Commission won't pursue a casino smoking ban
Much has changed since the St. Jo Frontier Casino first opened for business in 1994.
The riverboat no longer paddles up and down the Missouri River, it’s no longer docked Downtown and gamblers aren’t limited to $500 in losses during a two-hour period. One thing has remained constant: It’s perfectly legal for someone to light up and smoke a cigarette while playing slots or blackjack.
“Part of the enjoyment of going to the casino has been being able to smoke,” said Mike Leara, chairman of the Missouri Gaming Commission. “A lot of them have restrictions on where you can smoke.”
For some, that’s not enough. Efforts to ban smoking at the Frontier Casino are as old as the city’s smoking ban itself, which passed in 2014 with 52% voter approval. That ban includes a casino exemption, as do smoke-free ordinances in Kansas City and St. Louis.
In May, Councilman P.J. Kovac’s attempt to prohibit smoking at the Frontier Casino did not gain support from the full council. Some feared a smoking ban would put the St. Joseph casino at a competitive disadvantage with nearby casinos and possibly jeopardize the $800,000 in revenue that the city receives for things like festivals, economic development and historic preservation.
Now one anti-smoking advocate is urging a statewide solution. If a smoking ban puts one casino at a competitive disadvantage, why not ban smoking at all of Missouri’s 13 riverboat casinos?
“They are interested in profits over health,” said Stan Cowan, a retired public health official with the University of Missouri. “Is a casino worker’s health considered less valuable?”
To Cowan, it’s not enough to enter the casino floor and notice that the air seems smoky or clean. He cites a 2014 University of Missouri Health System study that measured particulate matter pollution at nine casinos in Missouri, including both smoking and non-smoking areas on some facilities. The casinos were not individually named.
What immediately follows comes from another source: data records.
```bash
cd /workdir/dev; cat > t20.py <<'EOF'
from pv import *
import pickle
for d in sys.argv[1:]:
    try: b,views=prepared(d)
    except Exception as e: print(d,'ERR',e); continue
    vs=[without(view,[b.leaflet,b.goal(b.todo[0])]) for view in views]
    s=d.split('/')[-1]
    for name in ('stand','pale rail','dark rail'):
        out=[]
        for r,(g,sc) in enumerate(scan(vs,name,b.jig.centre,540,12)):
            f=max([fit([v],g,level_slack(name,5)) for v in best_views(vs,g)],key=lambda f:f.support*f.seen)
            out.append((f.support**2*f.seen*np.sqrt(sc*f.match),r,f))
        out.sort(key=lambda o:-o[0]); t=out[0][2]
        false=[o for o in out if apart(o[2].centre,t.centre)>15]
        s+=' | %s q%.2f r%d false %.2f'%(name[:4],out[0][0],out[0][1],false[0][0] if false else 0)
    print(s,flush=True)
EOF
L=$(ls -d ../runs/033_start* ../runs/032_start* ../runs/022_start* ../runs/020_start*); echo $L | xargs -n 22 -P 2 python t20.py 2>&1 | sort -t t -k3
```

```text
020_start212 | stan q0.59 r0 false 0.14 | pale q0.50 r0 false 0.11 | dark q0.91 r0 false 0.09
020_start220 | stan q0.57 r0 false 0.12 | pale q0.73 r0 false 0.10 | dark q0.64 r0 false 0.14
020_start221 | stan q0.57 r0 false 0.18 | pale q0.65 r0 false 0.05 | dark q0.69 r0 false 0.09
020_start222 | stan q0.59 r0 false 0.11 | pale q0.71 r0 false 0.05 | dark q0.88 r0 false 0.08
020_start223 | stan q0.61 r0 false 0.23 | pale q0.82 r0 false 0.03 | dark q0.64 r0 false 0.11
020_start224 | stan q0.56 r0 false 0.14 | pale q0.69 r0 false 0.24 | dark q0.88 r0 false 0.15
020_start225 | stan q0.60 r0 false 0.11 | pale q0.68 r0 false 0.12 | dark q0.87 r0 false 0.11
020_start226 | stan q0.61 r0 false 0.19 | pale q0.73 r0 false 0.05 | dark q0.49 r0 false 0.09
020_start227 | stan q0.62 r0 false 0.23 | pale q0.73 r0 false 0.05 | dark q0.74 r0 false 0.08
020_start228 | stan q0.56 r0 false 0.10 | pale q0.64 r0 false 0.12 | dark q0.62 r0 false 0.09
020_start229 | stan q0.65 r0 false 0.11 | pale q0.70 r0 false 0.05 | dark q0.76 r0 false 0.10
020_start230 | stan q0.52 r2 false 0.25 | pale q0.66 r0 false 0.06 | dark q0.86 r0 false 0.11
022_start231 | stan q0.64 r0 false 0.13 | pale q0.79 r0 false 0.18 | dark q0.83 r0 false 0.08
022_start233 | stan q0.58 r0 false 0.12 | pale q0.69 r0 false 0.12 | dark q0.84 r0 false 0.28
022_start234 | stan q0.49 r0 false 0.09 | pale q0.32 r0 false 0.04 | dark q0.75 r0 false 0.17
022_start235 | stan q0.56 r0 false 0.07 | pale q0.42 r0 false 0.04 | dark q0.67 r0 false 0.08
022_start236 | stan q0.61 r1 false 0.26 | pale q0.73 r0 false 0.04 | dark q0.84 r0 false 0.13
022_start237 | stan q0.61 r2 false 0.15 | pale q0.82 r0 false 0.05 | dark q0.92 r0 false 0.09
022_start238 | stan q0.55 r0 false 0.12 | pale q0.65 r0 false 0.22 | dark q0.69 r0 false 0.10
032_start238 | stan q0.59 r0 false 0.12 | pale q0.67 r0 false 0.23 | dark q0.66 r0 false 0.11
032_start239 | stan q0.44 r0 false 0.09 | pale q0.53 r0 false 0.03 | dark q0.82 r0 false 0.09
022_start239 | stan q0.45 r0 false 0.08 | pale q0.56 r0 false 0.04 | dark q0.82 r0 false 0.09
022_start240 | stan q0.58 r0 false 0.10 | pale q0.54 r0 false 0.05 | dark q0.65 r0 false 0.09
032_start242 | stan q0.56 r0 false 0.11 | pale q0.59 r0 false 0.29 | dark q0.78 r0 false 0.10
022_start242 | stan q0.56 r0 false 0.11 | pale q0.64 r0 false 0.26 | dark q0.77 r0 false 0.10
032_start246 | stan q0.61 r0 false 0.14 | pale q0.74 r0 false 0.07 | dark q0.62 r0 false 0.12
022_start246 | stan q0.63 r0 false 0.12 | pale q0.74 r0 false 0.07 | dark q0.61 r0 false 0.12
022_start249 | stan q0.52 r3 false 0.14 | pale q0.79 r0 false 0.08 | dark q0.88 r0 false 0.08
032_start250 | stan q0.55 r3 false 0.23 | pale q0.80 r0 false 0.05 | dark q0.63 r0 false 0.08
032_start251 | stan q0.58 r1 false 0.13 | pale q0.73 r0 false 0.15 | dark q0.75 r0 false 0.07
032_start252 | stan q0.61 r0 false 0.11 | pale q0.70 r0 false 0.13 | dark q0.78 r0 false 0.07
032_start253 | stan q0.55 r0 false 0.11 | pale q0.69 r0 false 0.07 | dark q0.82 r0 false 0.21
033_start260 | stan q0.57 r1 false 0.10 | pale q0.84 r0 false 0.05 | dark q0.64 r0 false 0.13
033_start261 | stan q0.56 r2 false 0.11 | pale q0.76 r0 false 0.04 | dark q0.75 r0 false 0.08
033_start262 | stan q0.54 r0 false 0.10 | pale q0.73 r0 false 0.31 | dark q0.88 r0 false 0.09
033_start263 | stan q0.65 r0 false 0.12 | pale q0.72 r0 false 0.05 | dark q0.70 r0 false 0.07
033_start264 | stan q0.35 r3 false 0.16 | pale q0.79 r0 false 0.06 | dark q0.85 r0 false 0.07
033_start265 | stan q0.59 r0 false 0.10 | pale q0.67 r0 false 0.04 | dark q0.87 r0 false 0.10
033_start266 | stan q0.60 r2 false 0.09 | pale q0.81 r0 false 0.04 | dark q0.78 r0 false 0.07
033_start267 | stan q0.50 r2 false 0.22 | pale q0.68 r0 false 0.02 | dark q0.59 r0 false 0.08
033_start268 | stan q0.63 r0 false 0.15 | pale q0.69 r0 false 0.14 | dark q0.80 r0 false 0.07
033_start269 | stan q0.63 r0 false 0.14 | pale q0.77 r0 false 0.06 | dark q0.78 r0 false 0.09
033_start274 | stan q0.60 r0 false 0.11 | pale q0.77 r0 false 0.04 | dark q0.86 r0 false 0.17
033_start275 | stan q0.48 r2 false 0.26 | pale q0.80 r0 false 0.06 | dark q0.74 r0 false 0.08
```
The study found that in 10 sections that allowed smoking, the particulate pollution level was rated 74 and the average air quality index was considered unhealthy, based on Environmental Protection Agency standards. In non-smoking sections, particulate matter averaged 23 and the air-quality rating was moderate.
“When you walk into a place and you smell it, that’s a sign of secondhand smoke,” Cowan said. “The absence of odor doesn’t mean it’s good air quality. Many of the compounds of secondhand smoke do not have an odor.”
Cowan said state statute requires the Gaming Commission to assure that casinos are not operating in a way that is harmful to the public. He said that includes air quality.
“Exposure to secondhand smoke is an unnecessary risk,” he said. “The commission has a very clear statutory obligation on this.”
Leara, the commission chairman, said any decision on smoking is up to the casinos and the cities where they operate.
“That’s a business decision that casinos would have to make,” he said. “I do not smoke. I am not a fan of it. But I don’t think our position as regulators is to impose health restrictions as it relates to smoking.”
Pat Conway, a former St. Joseph state representative who also serves on the gaming commission, said a smoking ban would hurt casino revenues just as many facilities are starting to recover from the pandemic. In St. Joseph, the city’s riverboat revenue was down about $40,000 last year because of COVID-19 and its impact.
“If the legislature or the executive wanted to do something, I guess they could,” Conway said. “But right now we’re going to leave it up to the individual communities.”
He said the St. Joseph facility has tried to give options to its patrons with a nonsmoking section for casino games and a ban on smoking in non-gambling areas like restaurants.
The St. Joseph smoking ban also includes “trigger language” that would prohibit smoking on the Frontier Casino if a smoking ban is ever enacted at gambling facilities in the Missouri counties of Clay, Jackson and Platte and the Kansas counties of Johnson and Wyandotte.
Conway said probably won’t happen any time soon.
“I think smoking will change again in the next decade just as it has in the last 20 or 30 years,” he said.